La principauté veut « sortir de l’équation Monaco = blanchiment »

Quand le prince Albert accède au trône, le jeudi 17 novembre 2005, Monaco est encore un paradis fiscal. C’est une question qu’il aborde frontalement dans son discours d’intronisation : « Je me battrai de toutes mes forces qu’on sorte à jamais de l’équation Monaco = blanchiment ». Quatre ans plus tard, la principauté prenait des engagements pour sortir de la liste grise de l’OCDE des juridictions non coopératives en matière fiscale. Il faudra presque dix ans de plus pour qu’elle abandonne son sacro-saint secret bancaire. Depuis le 1er janvier 2018, l’échange d’informations est automatique entre Monaco et l’Union européenne sur les comptes bancaires de leurs ressortissants respectifs. Dans les prochains mois, le gouvernement devrait proposer un texte visant à créer un registre de bénéficiaires uniques, outil indispensable à la traçabilité des transactions, pour se conformer à la cinquième directive de l’Union européenne relative au blanchiment d’argent.

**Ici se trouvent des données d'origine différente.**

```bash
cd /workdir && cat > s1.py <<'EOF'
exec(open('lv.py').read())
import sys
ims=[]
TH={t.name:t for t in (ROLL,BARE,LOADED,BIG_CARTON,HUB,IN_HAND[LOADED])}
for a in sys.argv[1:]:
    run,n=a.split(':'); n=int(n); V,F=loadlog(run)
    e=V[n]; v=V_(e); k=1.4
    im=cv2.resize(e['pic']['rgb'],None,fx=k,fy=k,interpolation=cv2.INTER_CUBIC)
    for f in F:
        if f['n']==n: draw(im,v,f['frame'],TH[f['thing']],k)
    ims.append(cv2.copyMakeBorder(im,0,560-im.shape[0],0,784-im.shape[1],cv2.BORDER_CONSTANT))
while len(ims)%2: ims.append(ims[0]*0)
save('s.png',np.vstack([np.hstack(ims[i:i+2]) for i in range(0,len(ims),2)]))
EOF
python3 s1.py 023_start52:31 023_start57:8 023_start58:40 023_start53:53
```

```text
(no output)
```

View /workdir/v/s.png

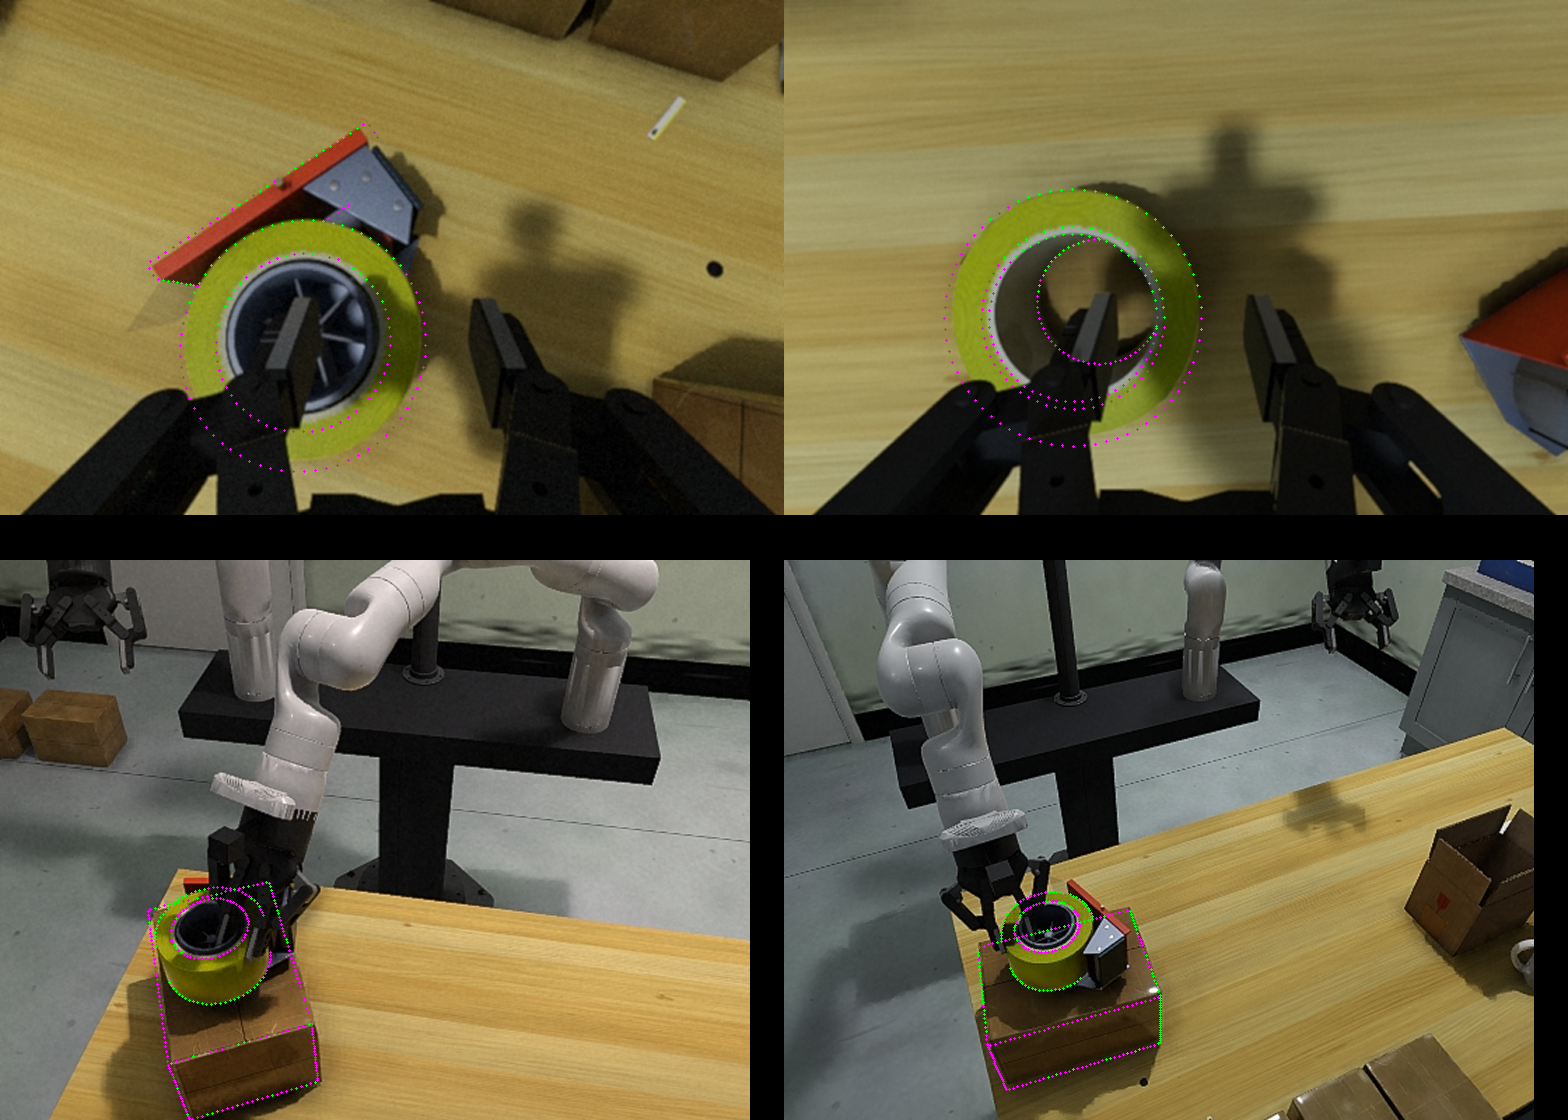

Palais princier de Monaco. © RFI

Au palais de justice de Monaco, la préoccupation actuelle est de rendre opérationnel tout cet arsenal de lutte contre le blanchiment d’argent et l’évasion fiscale. « Pour qu’il y ait des poursuites, dans un premier temps, il faut avoir une déclaration de soupçon qui arrive jusqu’à l’autorité judiciaire », commente le magistrat français Robert Ghelli, fraîchement promu directeur des services judiciaires de la principauté. C’est un autre Français Michel Hunault, ancien rapporteur des lois de lutte contre le blanchiment et la corruption, qui depuis le 1er juillet 2019 a pris la tête du Service d’information et de contrôle sur les circuits financiers (SICCFIN), dont le renforcement, en cours, « va certainement avoir un rôle important », espère Robert Ghelli.

Banquiers, notaires, avocats, comptables, tous ceux qui sont impliqués dans des transactions financières sont assujettis depuis plus de dix ans à cette déclaration de soupçons. Mais c’est un mécanisme qui reste trop peu utilisé dans le cadre des opérations immobilières, reconnaissent les autorités monégasques. « À Monaco, il y a une culture du respect de l’anonymat et de la confidentialité », reconnaît un officiel monégasque. « Avec 9 000 nationaux, presque 40 000 résidents sur 2km2, si on devait s’intéresser aux affaires des autres, ce serait invivable. » L’affirmation est balayée par le ministre des Finances et de l’Économie de la principauté : « Il ne faut pas confondre confidentialité et manque de transparence ». Jean Castellini insiste sur le fait que « les instructions qui sont données en la matière par les autorités sont très claires » et qu’en cas de dénonciations, des sanctions seront prises, quelles que soient les responsables.